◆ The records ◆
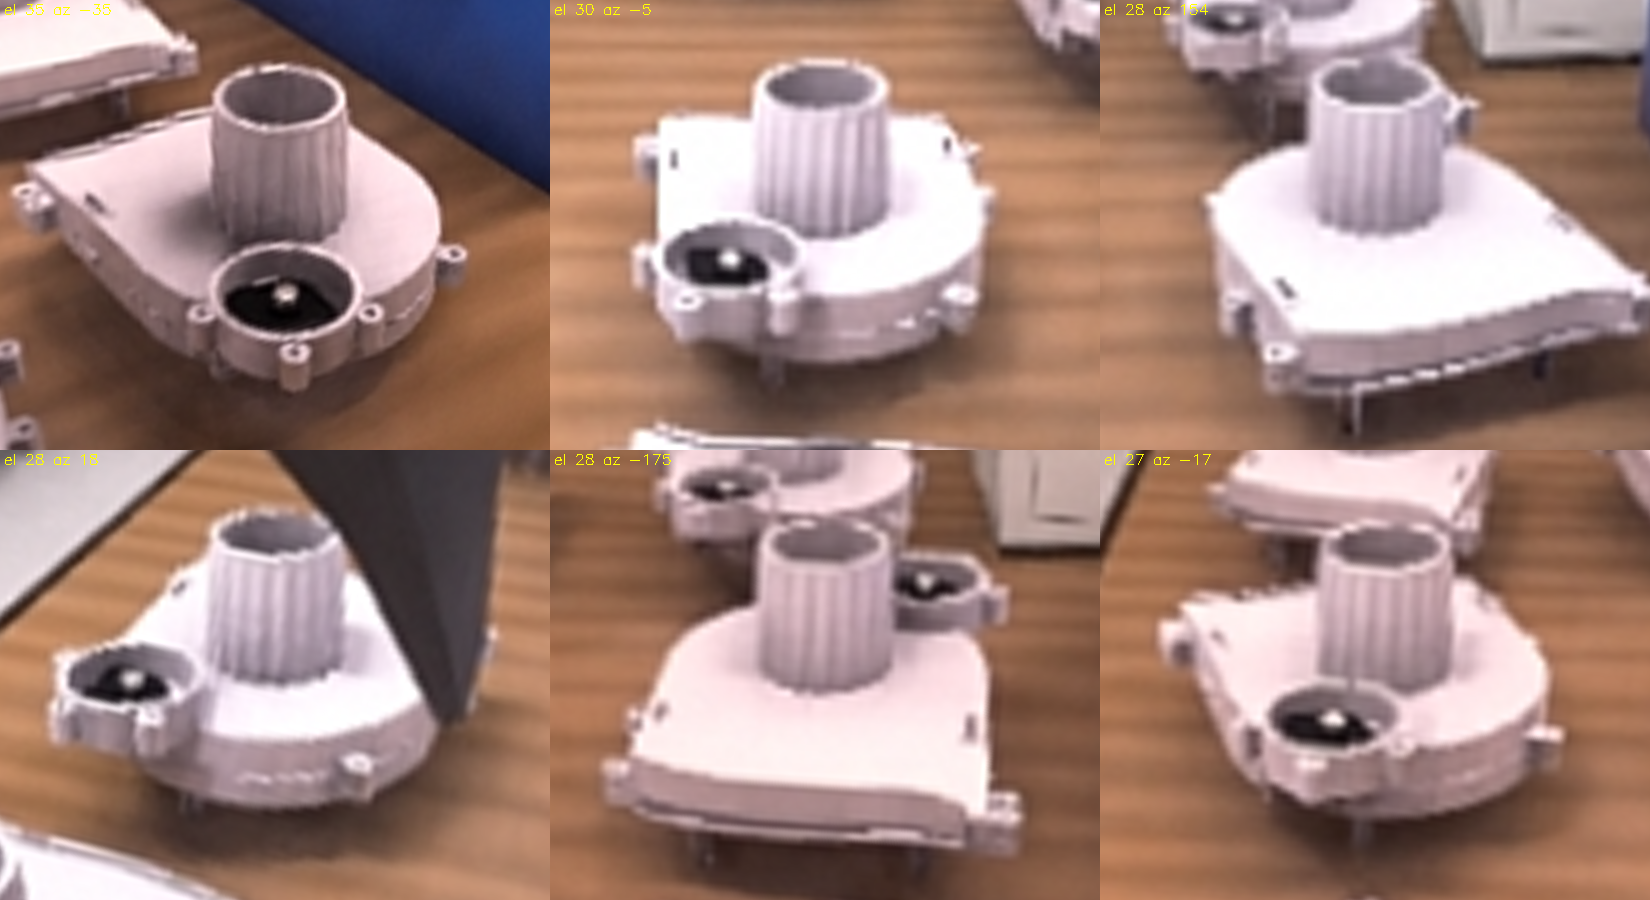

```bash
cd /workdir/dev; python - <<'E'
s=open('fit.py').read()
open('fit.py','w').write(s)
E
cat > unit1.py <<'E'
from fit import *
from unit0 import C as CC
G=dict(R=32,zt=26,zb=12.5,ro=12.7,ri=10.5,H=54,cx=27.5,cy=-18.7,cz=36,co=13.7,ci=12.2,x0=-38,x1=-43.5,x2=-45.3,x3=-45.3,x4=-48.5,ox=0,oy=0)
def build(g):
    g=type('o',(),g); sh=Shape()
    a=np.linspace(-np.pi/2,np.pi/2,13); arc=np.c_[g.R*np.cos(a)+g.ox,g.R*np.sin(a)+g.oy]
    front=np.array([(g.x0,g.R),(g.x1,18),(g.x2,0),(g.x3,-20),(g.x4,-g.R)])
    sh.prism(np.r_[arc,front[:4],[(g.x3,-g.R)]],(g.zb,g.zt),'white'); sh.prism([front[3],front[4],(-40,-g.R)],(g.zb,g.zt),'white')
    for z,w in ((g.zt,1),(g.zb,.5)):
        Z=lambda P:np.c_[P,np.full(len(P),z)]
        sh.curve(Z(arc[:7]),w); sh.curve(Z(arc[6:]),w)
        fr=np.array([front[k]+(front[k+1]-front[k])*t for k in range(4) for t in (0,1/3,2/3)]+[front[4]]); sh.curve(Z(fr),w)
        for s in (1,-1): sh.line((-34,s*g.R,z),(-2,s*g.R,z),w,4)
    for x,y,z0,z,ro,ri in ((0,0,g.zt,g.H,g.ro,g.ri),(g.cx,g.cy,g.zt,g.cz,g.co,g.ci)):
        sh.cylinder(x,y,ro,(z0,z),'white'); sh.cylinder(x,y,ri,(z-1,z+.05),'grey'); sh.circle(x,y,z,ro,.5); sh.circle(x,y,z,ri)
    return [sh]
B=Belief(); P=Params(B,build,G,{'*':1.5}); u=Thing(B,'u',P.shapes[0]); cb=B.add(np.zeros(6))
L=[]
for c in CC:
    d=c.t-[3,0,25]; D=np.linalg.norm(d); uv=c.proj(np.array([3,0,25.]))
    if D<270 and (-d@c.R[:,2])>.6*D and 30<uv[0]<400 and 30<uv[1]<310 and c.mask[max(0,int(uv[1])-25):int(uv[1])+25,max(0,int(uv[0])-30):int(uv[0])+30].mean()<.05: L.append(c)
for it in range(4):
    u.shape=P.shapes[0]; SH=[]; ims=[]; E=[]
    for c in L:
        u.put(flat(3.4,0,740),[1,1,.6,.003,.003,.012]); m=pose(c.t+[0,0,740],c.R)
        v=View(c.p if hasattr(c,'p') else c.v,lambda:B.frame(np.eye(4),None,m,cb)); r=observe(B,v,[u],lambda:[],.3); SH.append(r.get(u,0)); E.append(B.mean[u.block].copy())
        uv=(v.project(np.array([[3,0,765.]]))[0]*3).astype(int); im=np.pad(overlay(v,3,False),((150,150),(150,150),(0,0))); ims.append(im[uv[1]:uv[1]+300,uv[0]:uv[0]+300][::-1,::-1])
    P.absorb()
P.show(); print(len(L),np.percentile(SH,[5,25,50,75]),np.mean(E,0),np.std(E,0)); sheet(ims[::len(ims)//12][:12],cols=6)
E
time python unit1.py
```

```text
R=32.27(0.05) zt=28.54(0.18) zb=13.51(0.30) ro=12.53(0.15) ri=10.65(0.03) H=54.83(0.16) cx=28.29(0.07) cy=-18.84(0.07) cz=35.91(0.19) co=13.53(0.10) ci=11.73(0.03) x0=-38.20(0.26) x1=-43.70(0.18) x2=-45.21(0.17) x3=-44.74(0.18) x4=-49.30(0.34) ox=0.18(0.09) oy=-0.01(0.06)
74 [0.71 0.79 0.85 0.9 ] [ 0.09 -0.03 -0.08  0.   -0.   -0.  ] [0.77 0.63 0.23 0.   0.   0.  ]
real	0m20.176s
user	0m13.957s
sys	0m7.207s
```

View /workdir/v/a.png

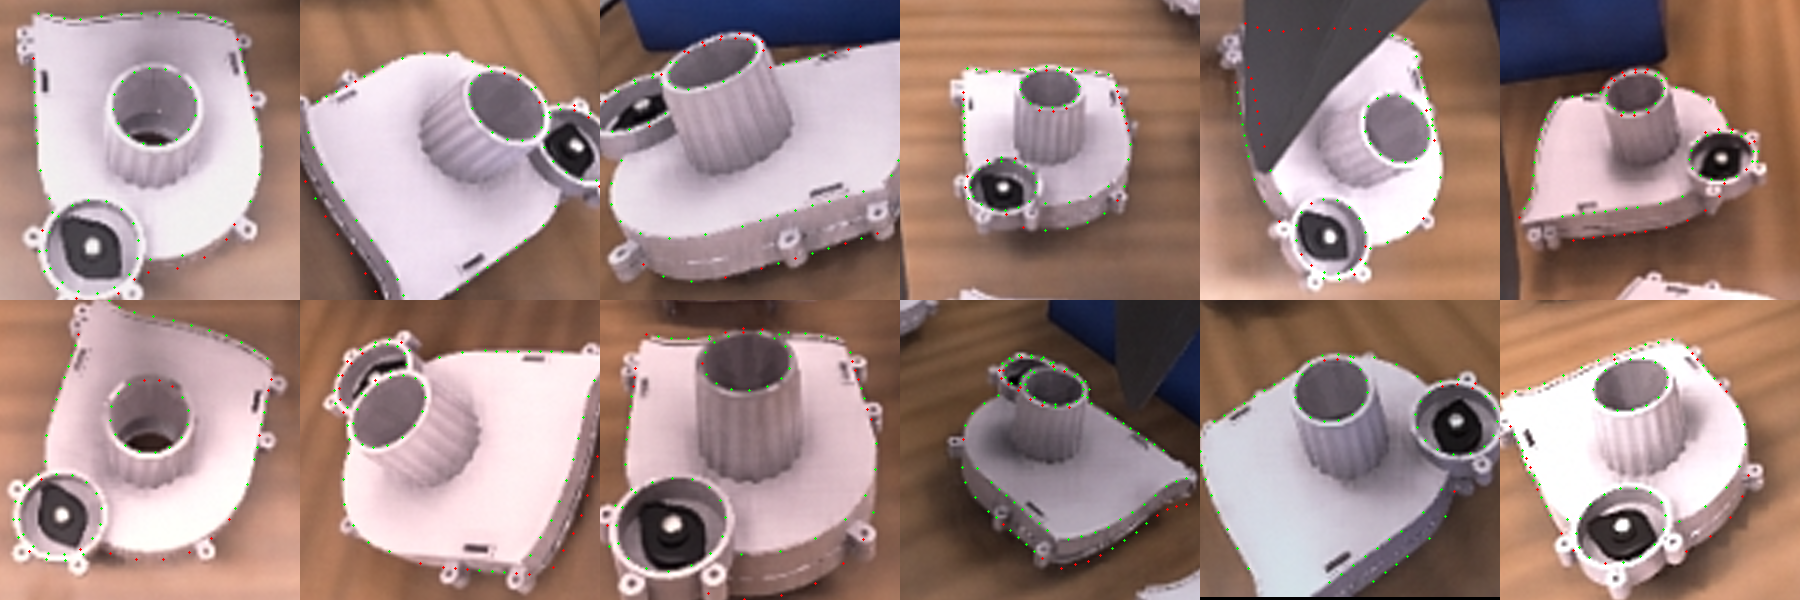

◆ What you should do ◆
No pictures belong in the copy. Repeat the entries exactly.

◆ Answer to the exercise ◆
```bash
cd /workdir/dev; python - <<'E'
s=open('fit.py').read()
open('fit.py','w').write(s)
E
cat > unit1.py <<'E'
from fit import *
from unit0 import C as CC
G=dict(R=32,zt=26,zb=12.5,ro=12.7,ri=10.5,H=54,cx=27.5,cy=-18.7,cz=36,co=13.7,ci=12.2,x0=-38,x1=-43.5,x2=-45.3,x3=-45.3,x4=-48.5,ox=0,oy=0)
def build(g):
    g=type('o',(),g); sh=Shape()
    a=np.linspace(-np.pi/2,np.pi/2,13); arc=np.c_[g.R*np.cos(a)+g.ox,g.R*np.sin(a)+g.oy]
    front=np.array([(g.x0,g.R),(g.x1,18),(g.x2,0),(g.x3,-20),(g.x4,-g.R)])
    sh.prism(np.r_[arc,front[:4],[(g.x3,-g.R)]],(g.zb,g.zt),'white'); sh.prism([front[3],front[4],(-40,-g.R)],(g.zb,g.zt),'white')
    for z,w in ((g.zt,1),(g.zb,.5)):
        Z=lambda P:np.c_[P,np.full(len(P),z)]
        sh.curve(Z(arc[:7]),w); sh.curve(Z(arc[6:]),w)
        fr=np.array([front[k]+(front[k+1]-front[k])*t for k in range(4) for t in (0,1/3,2/3)]+[front[4]]); sh.curve(Z(fr),w)
        for s in (1,-1): sh.line((-34,s*g.R,z),(-2,s*g.R,z),w,4)
    for x,y,z0,z,ro,ri in ((0,0,g.zt,g.H,g.ro,g.ri),(g.cx,g.cy,g.zt,g.cz,g.co,g.ci)):
        sh.cylinder(x,y,ro,(z0,z),'white'); sh.cylinder(x,y,ri,(z-1,z+.05),'grey'); sh.circle(x,y,z,ro,.5); sh.circle(x,y,z,ri)
    return [sh]
B=Belief(); P=Params(B,build,G,{'*':1.5}); u=Thing(B,'u',P.shapes[0]); cb=B.add(np.zeros(6))
L=[]
for c in CC:
    d=c.t-[3,0,25]; D=np.linalg.norm(d); uv=c.proj(np.array([3,0,25.]))
    if D<270 and (-d@c.R[:,2])>.6*D and 30<uv[0]<400 and 30<uv[1]<310 and c.mask[max(0,int(uv[1])-25):int(uv[1])+25,max(0,int(uv[0])-30):int(uv[0])+30].mean()<.05: L.append(c)
for it in range(4):
    u.shape=P.shapes[0]; SH=[]; ims=[]; E=[]
    for c in L:
        u.put(flat(3.4,0,740),[1,1,.6,.003,.003,.012]); m=pose(c.t+[0,0,740],c.R)
        v=View(c.p if hasattr(c,'p') else c.v,lambda:B.frame(np.eye(4),None,m,cb)); r=observe(B,v,[u],lambda:[],.3); SH.append(r.get(u,0)); E.append(B.mean[u.block].copy())
        uv=(v.project(np.array([[3,0,765.]]))[0]*3).astype(int); im=np.pad(overlay(v,3,False),((150,150),(150,150),(0,0))); ims.append(im[uv[1]:uv[1]+300,uv[0]:uv[0]+300][::-1,::-1])
    P.absorb()
P.show(); print(len(L),np.percentile(SH,[5,25,50,75]),np.mean(E,0),np.std(E,0)); sheet(ims[::len(ims)//12][:12],cols=6)
E
time python unit1.py
```

```text
R=32.27(0.05) zt=28.54(0.18) zb=13.51(0.30) ro=12.53(0.15) ri=10.65(0.03) H=54.83(0.16) cx=28.29(0.07) cy=-18.84(0.07) cz=35.91(0.19) co=13.53(0.10) ci=11.73(0.03) x0=-38.20(0.26) x1=-43.70(0.18) x2=-45.21(0.17) x3=-44.74(0.18) x4=-49.30(0.34) ox=0.18(0.09) oy=-0.01(0.06)
74 [0.71 0.79 0.85 0.9 ] [ 0.09 -0.03 -0.08  0.   -0.   -0.  ] [0.77 0.63 0.23 0.   0.   0.  ]
real	0m20.176s
user	0m13.957s
sys	0m7.207s
```

View /workdir/v/a.png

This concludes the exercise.